Weakly Supervised Convolutional Dictionary Learning for Multi-Label Classification

Abstract

Convolutional Dictionary Learning (CDL) has emerged as a powerful approach for signal representation by learning translation-invariant features through convolution operations. While existing CDL methods are predominantly designed and used for fully supervised settings, many real-world classification tasks often rely on weakly labeled data, where only bag-level annotations are available. In this paper, we propose a novel weakly supervised convolutional dictionary learning framework that jointly learns shared and class-specific components, for multi-instance multi-label (MIML) classification where each example consists of multiple instances and may be associated with multiple labels.

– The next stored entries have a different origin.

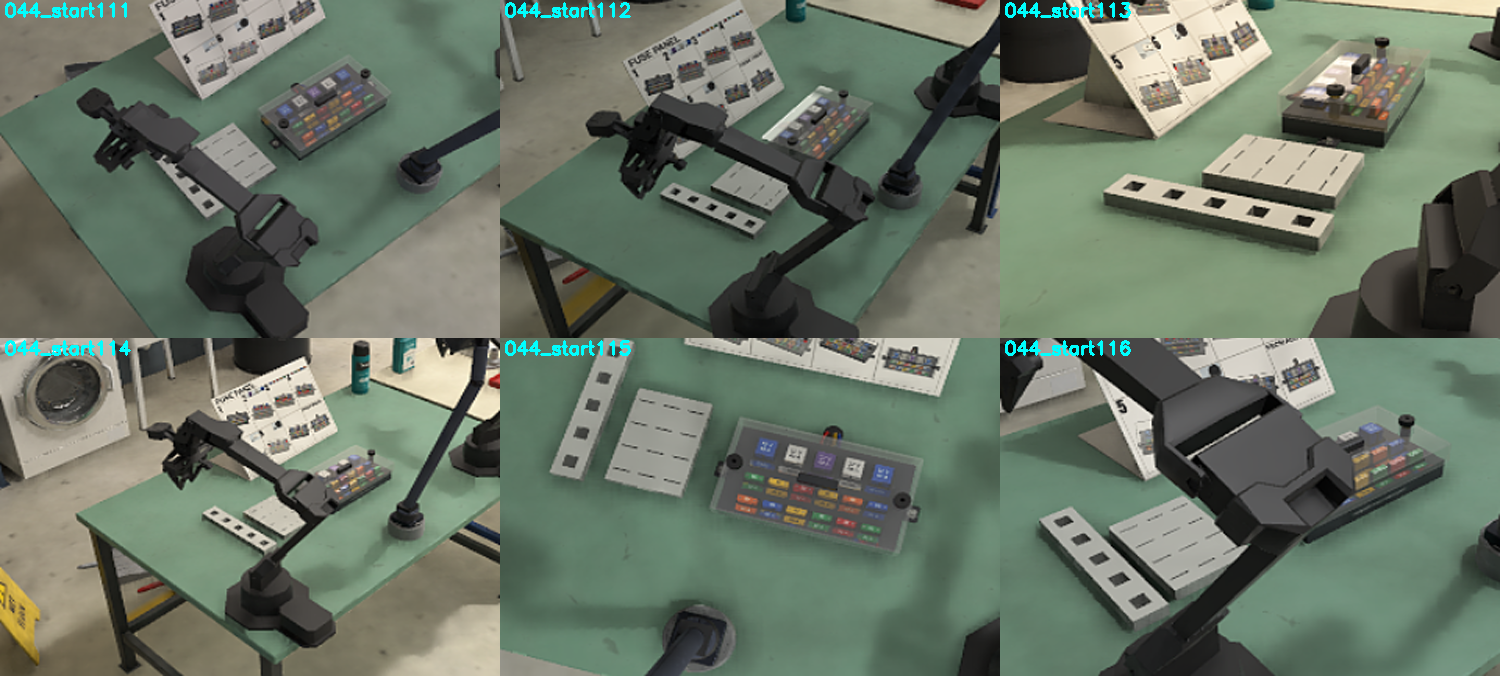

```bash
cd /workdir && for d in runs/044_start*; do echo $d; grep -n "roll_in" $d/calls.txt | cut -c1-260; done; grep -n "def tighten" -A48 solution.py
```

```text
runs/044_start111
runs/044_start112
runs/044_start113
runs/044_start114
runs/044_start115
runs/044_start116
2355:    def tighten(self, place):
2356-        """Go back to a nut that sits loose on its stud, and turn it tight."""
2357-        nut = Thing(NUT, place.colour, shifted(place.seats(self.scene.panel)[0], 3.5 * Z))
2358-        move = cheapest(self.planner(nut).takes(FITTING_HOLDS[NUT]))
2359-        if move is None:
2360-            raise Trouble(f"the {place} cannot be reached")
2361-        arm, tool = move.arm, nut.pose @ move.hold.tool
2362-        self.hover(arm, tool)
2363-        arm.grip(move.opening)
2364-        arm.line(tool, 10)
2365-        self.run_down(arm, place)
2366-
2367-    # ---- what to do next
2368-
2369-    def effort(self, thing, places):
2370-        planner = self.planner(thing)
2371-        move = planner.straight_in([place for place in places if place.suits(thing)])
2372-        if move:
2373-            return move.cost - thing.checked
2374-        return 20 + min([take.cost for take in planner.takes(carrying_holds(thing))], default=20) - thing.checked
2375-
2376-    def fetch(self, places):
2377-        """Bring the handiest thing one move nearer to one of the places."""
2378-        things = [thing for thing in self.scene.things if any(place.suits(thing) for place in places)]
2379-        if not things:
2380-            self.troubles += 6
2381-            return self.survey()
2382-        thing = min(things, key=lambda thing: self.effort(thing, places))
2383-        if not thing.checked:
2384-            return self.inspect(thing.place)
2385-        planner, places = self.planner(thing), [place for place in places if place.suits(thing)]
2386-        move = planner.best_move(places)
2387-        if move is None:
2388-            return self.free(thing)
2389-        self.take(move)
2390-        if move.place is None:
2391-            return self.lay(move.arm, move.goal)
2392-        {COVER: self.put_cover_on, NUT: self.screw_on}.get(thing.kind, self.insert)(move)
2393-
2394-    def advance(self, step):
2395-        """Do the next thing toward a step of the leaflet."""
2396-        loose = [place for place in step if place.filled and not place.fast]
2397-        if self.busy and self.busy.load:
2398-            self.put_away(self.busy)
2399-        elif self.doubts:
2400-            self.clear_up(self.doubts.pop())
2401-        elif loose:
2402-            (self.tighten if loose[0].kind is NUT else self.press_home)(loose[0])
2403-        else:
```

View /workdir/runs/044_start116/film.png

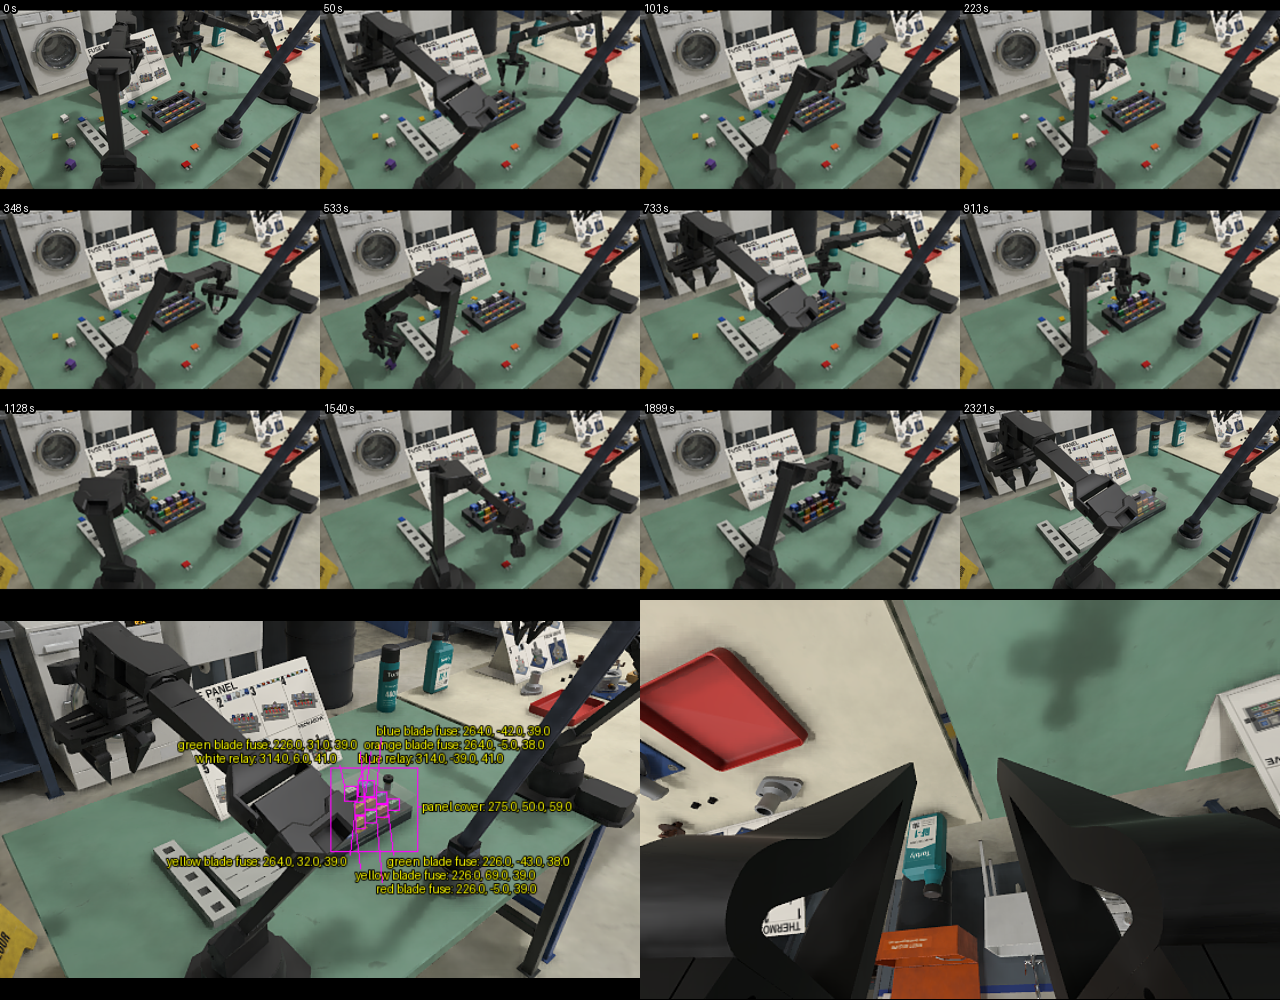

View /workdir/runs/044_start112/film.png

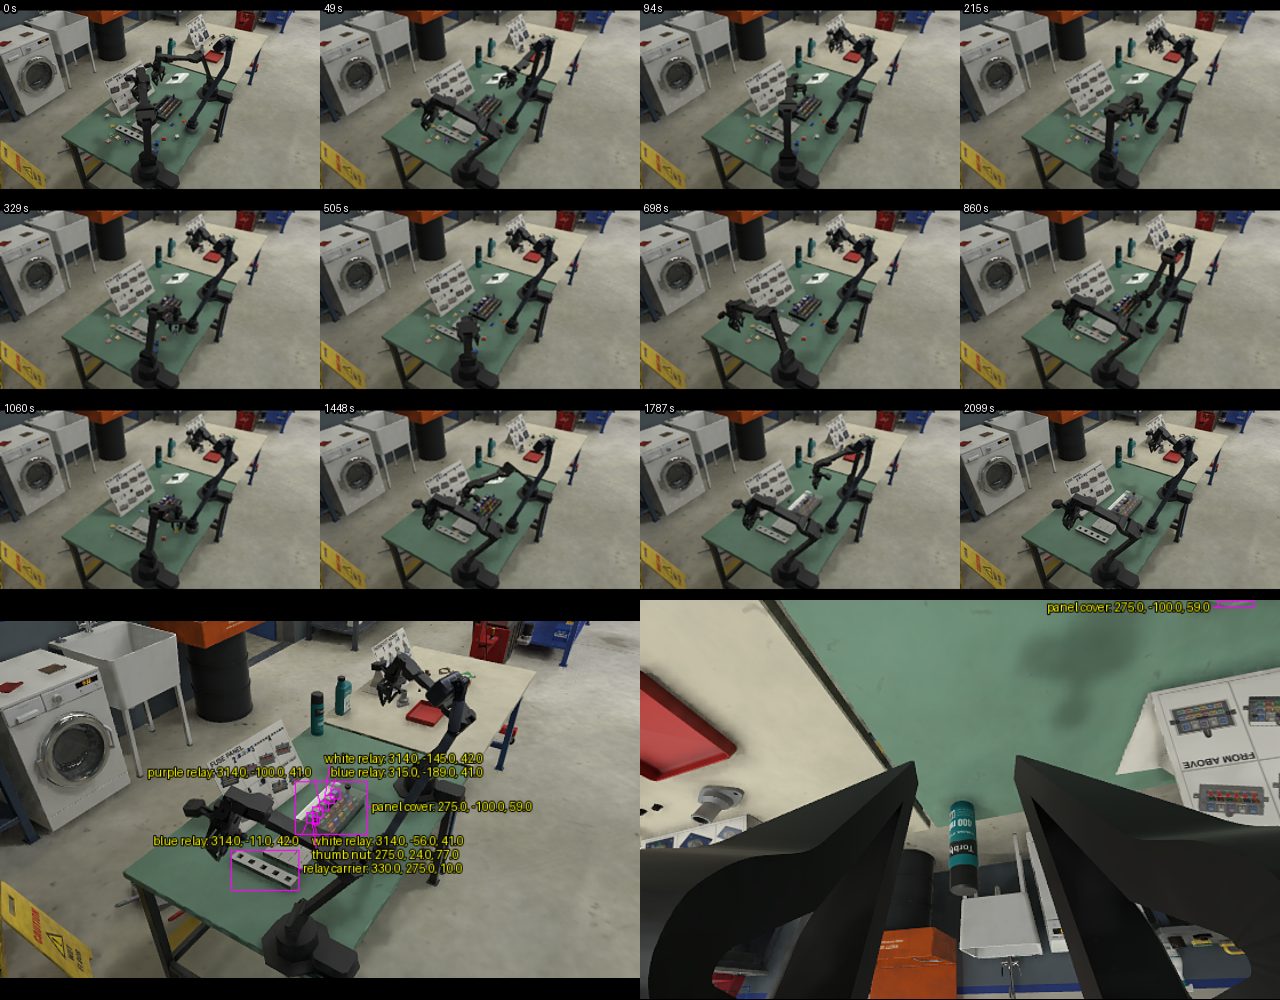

Our approach decomposes signals into background patterns captured by a shared dictionary and discriminative features encoded in class-specific dictionaries, with nuclear norm constraints preventing feature dilution. A Block Proximal Gradient method with Majorization (BPG-M) is developed to alternately update dictionary atoms and sparse coefficients, ensuring convergence to local minima. Furthermore, we incorporate a projection mechanism that aggregates instance-level predictions to bag-level labels through learnable pooling operators.Experimental results on both synthetic and real-world datasets demonstrate that our framework outperforms existing MIML methods in terms of classification performance, particularly in low-label regimes. The learned dictionaries provide interpretable representations while effectively handling background noise and variable-length instances, making the method suitable for applications such as environmental sound classification and RF signal analysis.